Scott Covert
Cookie and Vittorio Plus Guests, 2017
Price on enquiry
A unique painting by Scott Covert
Dimensions
160 x 220 cm
Finishing
Oil Wax Pastel, Oil and Acrylic on Muslin
About The Artwork
For nearly forty years, Covert’s practice has largely evolved around his long-standing Monument and Lifetime Drawing series. These works on canvas and paper are composed of carefully rendered rubbings of gravestones in chalk, oil stick or charcoal, with the artist often undertaking cross-country, sometimes decades-long road trips to seek out specific subjects. In 1985, Covert made the first of these works, The Dead Supreme, as a homage to Florence Ballard (1943–76), a founding member of the Motown act The Supremes.

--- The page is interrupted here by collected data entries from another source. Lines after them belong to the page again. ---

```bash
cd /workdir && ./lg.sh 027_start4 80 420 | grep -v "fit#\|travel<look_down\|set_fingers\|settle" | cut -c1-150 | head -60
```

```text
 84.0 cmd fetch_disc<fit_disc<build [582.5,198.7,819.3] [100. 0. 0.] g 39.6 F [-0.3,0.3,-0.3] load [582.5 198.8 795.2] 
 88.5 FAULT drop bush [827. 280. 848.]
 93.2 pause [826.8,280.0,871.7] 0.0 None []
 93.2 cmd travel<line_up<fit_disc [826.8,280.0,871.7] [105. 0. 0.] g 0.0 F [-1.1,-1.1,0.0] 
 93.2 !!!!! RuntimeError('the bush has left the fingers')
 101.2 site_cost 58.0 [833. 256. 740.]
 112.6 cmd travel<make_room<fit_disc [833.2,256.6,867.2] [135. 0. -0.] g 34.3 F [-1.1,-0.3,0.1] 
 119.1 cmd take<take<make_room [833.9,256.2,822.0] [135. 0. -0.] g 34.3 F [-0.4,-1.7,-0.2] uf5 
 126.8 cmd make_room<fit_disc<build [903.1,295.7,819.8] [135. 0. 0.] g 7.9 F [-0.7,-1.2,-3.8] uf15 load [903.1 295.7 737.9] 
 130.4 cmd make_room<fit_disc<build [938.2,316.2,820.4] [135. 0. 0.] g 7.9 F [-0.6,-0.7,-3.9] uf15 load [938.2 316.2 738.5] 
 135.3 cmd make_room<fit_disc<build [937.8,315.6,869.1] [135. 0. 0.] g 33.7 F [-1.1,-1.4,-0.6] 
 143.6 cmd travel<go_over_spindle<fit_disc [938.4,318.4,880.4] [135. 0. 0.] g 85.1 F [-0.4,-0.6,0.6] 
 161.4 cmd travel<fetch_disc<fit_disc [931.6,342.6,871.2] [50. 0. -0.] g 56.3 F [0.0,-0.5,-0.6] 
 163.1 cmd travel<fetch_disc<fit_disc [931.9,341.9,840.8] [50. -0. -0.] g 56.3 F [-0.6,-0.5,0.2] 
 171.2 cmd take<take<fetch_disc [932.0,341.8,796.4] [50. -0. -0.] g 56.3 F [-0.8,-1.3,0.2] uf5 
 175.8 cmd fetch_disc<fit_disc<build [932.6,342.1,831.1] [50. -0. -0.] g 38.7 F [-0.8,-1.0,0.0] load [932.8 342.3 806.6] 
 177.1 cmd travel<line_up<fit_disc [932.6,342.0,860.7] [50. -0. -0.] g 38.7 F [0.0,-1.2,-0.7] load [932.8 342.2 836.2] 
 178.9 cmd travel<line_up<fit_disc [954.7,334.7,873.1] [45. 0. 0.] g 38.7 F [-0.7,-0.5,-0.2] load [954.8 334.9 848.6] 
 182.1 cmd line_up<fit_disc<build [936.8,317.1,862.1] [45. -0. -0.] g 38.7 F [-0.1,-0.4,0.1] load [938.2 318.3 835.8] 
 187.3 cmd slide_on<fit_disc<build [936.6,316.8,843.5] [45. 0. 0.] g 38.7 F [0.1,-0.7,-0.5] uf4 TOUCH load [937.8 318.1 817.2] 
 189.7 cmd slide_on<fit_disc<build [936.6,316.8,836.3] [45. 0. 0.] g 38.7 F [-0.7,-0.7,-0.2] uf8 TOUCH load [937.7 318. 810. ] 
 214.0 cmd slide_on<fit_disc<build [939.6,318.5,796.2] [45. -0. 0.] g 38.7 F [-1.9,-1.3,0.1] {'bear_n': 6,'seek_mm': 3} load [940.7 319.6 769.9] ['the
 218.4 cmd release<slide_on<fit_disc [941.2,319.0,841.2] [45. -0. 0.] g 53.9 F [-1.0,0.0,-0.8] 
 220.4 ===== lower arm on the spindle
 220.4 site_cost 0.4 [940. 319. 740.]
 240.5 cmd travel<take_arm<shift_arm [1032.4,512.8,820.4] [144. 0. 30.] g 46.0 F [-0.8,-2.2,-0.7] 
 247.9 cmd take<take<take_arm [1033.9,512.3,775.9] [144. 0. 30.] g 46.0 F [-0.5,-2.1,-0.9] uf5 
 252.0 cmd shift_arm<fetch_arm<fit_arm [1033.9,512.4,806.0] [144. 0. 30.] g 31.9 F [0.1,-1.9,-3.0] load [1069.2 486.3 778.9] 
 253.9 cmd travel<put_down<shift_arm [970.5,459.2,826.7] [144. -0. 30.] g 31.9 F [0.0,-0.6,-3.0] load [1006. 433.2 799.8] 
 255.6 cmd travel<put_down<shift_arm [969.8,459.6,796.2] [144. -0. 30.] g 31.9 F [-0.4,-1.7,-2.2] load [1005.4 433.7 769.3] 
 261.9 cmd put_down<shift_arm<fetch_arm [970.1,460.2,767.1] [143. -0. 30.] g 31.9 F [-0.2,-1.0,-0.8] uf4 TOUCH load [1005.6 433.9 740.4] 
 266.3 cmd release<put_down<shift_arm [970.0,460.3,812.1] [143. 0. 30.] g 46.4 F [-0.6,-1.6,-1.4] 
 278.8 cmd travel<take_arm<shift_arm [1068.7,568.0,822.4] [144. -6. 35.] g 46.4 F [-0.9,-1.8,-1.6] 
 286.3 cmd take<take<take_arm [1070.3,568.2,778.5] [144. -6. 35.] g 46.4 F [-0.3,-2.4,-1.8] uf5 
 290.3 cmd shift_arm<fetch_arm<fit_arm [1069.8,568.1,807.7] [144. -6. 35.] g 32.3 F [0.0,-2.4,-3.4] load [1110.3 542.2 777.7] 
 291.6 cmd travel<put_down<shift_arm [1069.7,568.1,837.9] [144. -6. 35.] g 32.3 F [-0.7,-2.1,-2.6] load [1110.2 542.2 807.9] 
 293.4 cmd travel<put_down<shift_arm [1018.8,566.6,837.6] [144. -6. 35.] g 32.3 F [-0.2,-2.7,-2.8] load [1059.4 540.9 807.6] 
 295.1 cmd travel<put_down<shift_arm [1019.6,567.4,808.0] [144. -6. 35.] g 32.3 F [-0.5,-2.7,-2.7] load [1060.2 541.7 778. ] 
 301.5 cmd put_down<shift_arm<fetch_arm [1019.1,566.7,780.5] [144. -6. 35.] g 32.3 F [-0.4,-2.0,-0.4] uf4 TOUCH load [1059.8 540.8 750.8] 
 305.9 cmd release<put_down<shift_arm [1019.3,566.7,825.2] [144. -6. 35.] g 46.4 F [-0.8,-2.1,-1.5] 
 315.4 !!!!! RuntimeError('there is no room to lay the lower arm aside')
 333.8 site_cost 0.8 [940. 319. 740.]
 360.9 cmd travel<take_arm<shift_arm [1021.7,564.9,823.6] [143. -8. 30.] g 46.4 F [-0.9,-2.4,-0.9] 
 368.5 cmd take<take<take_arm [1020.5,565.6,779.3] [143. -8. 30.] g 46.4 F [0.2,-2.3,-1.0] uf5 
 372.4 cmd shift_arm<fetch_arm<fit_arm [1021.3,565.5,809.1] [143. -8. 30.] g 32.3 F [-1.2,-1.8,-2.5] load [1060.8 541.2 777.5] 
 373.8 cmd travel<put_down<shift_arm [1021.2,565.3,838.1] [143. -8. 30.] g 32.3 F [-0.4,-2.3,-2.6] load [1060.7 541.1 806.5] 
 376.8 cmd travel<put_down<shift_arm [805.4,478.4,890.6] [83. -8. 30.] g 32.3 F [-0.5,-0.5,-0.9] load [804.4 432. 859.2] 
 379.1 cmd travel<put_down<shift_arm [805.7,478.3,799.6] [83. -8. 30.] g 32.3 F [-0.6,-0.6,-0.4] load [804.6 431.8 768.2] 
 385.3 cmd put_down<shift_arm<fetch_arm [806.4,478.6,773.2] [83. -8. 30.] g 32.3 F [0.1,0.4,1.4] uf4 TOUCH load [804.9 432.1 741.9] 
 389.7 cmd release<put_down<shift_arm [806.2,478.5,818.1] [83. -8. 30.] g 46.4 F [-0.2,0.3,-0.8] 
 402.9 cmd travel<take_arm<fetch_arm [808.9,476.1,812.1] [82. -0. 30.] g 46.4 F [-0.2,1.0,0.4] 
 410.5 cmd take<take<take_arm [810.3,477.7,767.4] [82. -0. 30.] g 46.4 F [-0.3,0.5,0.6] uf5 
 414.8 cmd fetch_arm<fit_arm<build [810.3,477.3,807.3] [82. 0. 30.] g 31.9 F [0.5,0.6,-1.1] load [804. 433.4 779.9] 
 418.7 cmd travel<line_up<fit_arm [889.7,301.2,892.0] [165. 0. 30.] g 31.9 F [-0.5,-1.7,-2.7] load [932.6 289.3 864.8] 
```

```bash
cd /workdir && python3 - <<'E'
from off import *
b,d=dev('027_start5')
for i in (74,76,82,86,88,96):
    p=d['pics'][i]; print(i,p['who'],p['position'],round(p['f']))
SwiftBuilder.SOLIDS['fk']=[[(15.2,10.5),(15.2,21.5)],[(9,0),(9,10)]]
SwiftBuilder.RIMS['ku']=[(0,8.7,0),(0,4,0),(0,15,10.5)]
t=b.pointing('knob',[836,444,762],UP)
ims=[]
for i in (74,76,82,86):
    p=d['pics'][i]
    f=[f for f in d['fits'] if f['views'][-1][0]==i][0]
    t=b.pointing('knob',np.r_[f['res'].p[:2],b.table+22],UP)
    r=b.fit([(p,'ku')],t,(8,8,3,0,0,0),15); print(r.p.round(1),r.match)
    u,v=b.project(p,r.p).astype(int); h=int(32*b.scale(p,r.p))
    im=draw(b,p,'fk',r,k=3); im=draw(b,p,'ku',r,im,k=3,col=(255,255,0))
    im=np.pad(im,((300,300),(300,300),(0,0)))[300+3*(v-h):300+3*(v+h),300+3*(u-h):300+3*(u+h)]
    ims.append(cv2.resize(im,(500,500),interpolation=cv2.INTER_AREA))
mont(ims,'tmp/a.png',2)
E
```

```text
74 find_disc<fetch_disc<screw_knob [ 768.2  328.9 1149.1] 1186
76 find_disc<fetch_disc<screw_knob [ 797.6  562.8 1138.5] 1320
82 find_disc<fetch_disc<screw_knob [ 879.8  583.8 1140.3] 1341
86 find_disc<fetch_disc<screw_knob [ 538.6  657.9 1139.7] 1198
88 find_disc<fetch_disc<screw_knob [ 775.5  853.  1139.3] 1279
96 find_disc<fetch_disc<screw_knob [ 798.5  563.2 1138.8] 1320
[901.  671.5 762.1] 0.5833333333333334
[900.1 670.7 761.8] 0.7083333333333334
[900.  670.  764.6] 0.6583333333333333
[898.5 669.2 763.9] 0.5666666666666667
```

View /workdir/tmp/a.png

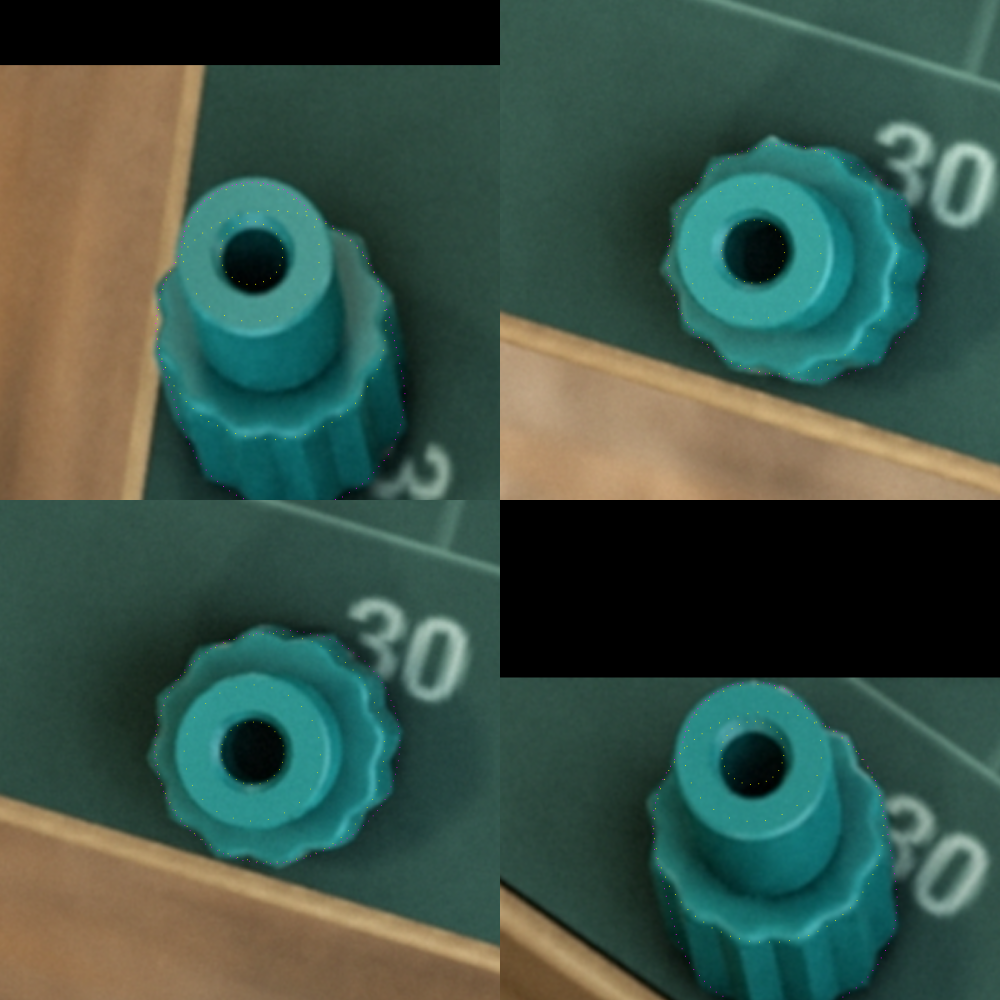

He has since created thousands of rubbings, cumulatively forming an idiosyncratic pantheon of public figures, Old Hollywood stars, tycoons, politicians, mystics, musicians, artists, sirens, queer icons and underground performers. This work is typical of Covert’s large-scale canvas and trace journeys to multiple graves where he layers of names build towards gestural colourfields that knowingly engage with the history of 20th Century American abstraction alongside Pop Art sensibilities. Most distinctly, Covert’s works measure distance and duration, recording bicoastal trips from California to upstate New York, Mississippi and Michigan, as well as time in South America, Europe and Russia. This work includes the graves of his close friends Cookie Mueller and Victorio Scarpati, alongside many luminaries, including John Wayne, Sam Cooke, Buster Keaton, Fred Astaire, Nino Rota and George Balanchine.